3 Coastguard Cottages, Ballygalley, Larne, Co Antrim, BT40 2QY is a Grade B2 listed building in the Mid and East Antrim local planning authority area, Northern Ireland. First listed on 23 October 1979. House - terrace.
3 Coastguard Cottages, Ballygalley, Larne, Co Antrim, BT40 2QY
- WRENN ID
- leaning-stone-nettle
- Grade
- B2
- Local Planning Authority
- Mid and East Antrim
- Country
- Northern Ireland
- Date first listed
- 23 October 1979
- Type
- House - terrace
- Source
- NI Environment Agency listing
Description
3 Coastguard Cottages, Ballygalley, Larne, Co Antrim
This is a single-storey mid-Victorian coastguard cottage built in 1873 as part of a terrace of five similar cottages, designed by architect William Gray of Belfast. The cottage forms an attractive group with its adjoining buildings and retains its original character and most of its original features on the entrance front.
The building is constructed in red brick with sandstone dressings in mixed Victorian style, laid out on an L-shaped plan with a projecting porch in the angle between the main wall and front return to the right. The entrance faces north-east and the entrance facade is four openings wide.
The porch is single-bay with a flat roof. The doorway is recessed at its centre, set within a segmental arch in buff sandstone. The original segmental-headed panelled wooden door is painted white, with a buff sandstone blocking course on the porch. The side wall of the porch contains two windows set in coupled round red sandstone heads, with semi-circular headed timber fixed lights (single-pane), red sandstone cills, PVC downpipe and hopper.
To the left of the porch, the front wall is one window wide. A rectangular timber sliding sash window, vertically hung with 6 over 6 panes and horns, is painted white and set under a flat arch head in red sandstone with buff sandstone keystone and red sandstone cill. To the right of the porch, the wall of the front return is similar, with two windows symmetrically arranged around the central axis through the ridge of the hipped roof. The first window to the right is a rectangular sliding sash matching those previously described. The second window to the right is a semi-circular headed timber sliding sash, vertically hung with horns and one horizontal glazing bar in each sash, set in a semi-circular red sandstone arch with buff keystone.
The roof is of Bangor blue slates in regular courses with an oversailing sandstone eaves course. The main chimney to the left sits just behind the ridge, coupled with the adjoining house's chimney, constructed in moulded red brick with original cream earthenware pot. A second chimney to the right sits at the cross ridge of the return, shared with the adjoining house to the right, also in moulded red brick with sandstone weathering to base and projecting string course, with original cream earthenware pots. The rubble blackstone plinth has red sandstone weathering. Original guttering and downpipes survive, though some have been replaced with PVC.

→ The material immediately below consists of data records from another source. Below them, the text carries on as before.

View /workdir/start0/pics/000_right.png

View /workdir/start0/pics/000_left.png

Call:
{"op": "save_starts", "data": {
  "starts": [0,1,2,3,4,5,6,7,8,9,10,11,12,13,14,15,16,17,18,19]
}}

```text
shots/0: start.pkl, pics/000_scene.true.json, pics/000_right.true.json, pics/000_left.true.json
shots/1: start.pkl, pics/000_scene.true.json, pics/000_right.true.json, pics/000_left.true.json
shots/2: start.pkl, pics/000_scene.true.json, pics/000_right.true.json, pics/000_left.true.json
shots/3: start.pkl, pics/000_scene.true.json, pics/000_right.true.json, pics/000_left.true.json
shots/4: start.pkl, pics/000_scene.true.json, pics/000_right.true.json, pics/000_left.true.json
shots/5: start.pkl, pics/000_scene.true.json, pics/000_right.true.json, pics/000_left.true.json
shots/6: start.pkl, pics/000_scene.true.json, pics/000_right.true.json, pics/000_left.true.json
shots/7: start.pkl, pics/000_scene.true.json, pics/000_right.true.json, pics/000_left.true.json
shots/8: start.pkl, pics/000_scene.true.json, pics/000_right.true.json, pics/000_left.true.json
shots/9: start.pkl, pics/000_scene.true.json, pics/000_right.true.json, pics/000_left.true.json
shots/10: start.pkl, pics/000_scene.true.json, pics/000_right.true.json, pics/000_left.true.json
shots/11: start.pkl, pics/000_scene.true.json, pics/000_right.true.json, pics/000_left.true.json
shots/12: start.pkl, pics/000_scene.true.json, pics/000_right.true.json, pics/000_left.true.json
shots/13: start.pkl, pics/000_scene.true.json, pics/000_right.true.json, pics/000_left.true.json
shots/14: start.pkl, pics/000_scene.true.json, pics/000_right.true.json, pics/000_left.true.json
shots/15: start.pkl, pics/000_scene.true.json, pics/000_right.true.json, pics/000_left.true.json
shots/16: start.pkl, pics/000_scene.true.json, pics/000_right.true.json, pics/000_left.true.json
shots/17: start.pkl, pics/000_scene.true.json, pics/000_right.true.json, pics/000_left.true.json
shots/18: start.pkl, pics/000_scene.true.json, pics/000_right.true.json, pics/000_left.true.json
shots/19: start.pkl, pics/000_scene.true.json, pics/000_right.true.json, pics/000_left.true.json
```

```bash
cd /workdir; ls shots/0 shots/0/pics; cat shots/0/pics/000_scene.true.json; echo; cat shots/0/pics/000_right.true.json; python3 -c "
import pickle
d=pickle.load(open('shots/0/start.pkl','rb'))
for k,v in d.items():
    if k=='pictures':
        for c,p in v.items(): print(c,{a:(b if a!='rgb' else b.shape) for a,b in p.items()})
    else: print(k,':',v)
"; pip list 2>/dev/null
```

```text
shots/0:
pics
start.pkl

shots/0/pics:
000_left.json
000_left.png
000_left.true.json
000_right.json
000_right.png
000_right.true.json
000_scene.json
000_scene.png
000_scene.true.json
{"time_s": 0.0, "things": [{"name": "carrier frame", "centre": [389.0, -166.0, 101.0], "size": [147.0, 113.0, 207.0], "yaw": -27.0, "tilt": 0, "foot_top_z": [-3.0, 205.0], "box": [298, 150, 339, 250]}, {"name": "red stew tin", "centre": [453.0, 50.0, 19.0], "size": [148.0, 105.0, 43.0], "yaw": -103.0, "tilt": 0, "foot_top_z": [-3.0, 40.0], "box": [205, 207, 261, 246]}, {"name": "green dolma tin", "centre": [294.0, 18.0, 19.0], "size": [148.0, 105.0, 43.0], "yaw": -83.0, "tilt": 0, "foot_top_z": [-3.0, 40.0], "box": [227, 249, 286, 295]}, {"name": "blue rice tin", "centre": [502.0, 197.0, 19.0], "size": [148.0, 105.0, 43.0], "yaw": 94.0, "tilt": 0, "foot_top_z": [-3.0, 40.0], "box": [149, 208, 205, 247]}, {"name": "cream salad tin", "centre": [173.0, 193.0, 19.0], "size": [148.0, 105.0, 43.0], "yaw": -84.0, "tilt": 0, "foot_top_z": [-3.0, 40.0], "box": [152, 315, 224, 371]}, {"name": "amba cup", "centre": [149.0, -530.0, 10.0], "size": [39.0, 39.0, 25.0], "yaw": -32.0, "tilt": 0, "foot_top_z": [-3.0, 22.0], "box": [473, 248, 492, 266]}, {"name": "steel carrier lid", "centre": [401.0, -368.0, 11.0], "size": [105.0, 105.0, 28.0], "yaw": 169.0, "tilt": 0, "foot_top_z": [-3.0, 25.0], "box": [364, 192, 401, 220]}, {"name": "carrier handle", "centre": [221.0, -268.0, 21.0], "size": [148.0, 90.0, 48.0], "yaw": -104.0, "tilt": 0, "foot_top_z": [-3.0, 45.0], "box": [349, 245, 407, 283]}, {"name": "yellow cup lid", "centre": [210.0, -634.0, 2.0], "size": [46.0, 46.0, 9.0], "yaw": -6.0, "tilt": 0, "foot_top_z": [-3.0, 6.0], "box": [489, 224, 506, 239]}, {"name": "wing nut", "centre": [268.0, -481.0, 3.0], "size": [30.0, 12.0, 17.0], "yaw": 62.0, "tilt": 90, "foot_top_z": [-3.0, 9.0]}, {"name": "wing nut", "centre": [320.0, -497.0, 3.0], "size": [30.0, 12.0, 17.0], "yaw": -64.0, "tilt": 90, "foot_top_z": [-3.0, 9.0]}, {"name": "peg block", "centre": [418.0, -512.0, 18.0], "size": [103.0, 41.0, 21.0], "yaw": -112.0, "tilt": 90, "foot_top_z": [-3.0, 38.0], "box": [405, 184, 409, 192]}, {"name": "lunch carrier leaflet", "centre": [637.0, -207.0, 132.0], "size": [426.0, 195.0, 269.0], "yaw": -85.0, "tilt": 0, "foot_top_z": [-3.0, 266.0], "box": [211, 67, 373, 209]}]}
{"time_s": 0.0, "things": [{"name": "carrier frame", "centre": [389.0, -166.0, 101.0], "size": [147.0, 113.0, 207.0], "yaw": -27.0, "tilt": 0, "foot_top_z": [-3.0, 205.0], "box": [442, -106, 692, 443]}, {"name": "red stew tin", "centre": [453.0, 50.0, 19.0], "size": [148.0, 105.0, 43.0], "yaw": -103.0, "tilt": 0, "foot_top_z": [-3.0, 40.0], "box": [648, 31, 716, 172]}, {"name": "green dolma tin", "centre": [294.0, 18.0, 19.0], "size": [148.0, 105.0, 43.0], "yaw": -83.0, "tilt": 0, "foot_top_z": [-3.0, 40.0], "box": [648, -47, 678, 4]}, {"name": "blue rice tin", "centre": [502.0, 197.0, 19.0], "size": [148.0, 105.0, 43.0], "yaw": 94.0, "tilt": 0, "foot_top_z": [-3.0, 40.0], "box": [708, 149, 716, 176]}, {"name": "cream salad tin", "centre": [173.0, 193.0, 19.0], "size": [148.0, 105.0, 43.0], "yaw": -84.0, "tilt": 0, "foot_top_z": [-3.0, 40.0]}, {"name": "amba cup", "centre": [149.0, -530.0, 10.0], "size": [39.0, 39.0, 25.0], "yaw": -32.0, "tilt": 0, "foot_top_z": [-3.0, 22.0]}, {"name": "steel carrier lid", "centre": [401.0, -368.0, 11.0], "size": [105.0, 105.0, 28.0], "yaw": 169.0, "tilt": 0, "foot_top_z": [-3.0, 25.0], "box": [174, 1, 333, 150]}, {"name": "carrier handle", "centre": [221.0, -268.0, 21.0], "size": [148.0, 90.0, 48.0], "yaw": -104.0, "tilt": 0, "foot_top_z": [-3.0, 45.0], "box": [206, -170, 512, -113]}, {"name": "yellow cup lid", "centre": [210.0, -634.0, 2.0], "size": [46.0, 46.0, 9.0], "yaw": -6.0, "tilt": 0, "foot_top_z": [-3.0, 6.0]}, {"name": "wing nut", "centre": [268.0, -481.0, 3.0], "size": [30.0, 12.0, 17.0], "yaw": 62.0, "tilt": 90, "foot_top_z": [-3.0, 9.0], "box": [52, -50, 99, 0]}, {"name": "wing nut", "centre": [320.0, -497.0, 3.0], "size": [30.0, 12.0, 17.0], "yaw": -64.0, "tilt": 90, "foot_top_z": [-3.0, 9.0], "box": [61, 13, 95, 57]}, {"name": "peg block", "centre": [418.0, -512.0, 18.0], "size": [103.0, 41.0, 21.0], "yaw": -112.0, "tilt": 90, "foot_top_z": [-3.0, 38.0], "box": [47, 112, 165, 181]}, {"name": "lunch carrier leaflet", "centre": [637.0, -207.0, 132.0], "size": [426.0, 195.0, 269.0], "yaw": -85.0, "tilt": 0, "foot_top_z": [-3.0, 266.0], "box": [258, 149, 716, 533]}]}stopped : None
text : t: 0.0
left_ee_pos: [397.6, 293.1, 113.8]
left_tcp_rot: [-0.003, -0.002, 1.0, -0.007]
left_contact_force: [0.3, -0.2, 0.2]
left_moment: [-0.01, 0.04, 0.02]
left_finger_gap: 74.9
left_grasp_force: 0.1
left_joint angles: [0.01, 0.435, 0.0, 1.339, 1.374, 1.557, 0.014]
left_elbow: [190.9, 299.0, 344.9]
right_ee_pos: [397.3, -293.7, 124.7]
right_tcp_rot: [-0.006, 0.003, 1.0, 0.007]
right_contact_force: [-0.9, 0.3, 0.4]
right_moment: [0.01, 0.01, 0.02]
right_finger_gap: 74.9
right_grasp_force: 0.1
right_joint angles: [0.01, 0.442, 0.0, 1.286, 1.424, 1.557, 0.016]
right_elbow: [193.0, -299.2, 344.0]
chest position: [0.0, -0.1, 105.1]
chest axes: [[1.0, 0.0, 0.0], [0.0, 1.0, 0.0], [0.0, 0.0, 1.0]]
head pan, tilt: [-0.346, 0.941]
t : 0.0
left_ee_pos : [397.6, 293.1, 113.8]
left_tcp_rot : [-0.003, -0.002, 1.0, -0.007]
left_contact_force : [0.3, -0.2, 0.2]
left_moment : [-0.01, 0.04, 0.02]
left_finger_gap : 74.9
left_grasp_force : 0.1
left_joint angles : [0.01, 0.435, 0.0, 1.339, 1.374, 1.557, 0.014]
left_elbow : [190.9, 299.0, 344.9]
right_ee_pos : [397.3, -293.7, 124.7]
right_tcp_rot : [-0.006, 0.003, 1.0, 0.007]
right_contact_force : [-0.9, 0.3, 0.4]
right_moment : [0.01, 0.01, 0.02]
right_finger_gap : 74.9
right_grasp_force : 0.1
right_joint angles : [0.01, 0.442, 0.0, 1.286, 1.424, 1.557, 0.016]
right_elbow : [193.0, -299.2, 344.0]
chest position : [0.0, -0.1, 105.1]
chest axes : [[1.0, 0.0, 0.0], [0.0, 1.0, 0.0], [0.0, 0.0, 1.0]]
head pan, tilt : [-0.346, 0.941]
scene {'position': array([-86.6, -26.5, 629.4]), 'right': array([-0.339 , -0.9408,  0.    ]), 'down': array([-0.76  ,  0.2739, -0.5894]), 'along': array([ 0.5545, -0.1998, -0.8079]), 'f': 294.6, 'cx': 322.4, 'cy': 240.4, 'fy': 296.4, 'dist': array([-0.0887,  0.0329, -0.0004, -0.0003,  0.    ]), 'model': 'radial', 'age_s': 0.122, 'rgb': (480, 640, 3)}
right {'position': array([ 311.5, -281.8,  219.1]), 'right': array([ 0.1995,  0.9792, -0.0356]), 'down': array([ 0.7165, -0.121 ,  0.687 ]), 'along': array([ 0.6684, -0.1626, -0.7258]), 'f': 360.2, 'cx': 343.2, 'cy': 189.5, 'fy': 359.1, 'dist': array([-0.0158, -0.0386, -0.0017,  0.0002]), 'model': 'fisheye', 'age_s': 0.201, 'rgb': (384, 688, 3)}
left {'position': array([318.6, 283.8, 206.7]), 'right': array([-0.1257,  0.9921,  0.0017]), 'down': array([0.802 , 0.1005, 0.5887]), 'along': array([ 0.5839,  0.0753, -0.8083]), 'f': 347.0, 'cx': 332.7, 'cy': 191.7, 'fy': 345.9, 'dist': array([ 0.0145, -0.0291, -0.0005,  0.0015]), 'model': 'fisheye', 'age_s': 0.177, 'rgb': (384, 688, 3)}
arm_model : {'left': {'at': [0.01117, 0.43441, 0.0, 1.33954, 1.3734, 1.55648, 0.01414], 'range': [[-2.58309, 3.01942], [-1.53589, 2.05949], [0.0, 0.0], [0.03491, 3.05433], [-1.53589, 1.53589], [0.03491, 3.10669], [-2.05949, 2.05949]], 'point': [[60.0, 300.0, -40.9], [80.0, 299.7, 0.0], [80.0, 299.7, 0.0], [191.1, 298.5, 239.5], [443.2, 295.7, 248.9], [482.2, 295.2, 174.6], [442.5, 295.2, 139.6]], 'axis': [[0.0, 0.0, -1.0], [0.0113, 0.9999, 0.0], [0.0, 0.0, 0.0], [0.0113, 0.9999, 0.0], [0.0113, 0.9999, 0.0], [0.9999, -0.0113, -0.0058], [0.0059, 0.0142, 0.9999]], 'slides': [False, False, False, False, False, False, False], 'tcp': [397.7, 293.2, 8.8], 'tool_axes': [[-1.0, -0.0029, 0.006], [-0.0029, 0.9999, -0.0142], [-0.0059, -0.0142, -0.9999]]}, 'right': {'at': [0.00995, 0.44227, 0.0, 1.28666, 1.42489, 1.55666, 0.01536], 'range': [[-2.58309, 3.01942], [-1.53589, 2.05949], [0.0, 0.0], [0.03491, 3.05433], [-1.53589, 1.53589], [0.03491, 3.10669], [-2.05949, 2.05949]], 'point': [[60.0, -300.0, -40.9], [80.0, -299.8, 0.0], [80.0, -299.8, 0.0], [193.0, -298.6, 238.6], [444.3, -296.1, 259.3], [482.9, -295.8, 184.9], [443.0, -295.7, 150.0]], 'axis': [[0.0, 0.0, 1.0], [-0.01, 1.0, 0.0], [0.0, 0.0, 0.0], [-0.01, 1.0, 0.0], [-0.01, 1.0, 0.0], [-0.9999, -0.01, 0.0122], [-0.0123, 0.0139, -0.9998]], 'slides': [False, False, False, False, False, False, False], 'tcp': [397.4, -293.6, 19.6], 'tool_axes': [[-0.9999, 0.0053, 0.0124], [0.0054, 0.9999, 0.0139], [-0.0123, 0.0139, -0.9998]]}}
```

The rear facade has been significantly altered by a recent flat-roofed extension with a fixed light to a timber window on a low red brick wall and PVC guttering. The original rear wall of the cottage is now covered by this extension. The rear return consists of basalt rubble with lean-to roofs of Bangor blue slates in regular courses; windows in this area are covered by overgrowth. The yard is paved with modern replacement brick and provides direct access to the rear of number 4, with which the cottage is now combined in one building.
The cottage is set within a terrace of five similar coastguard cottages and one two-storey house, all positioned a short distance back from the main road and facing the sea. In front of the terrace is a communal area, part gravelled and part grassed, bounded by a low stone front boundary wall of rubble basalt.
The cottages were designed by William Gray of Belfast and first appear on the Ordnance Survey map of 1903. The building is of group value as part of the terrace, and of local historical interest for its role as former coastguard housing and as an example of the work of architect William Gray.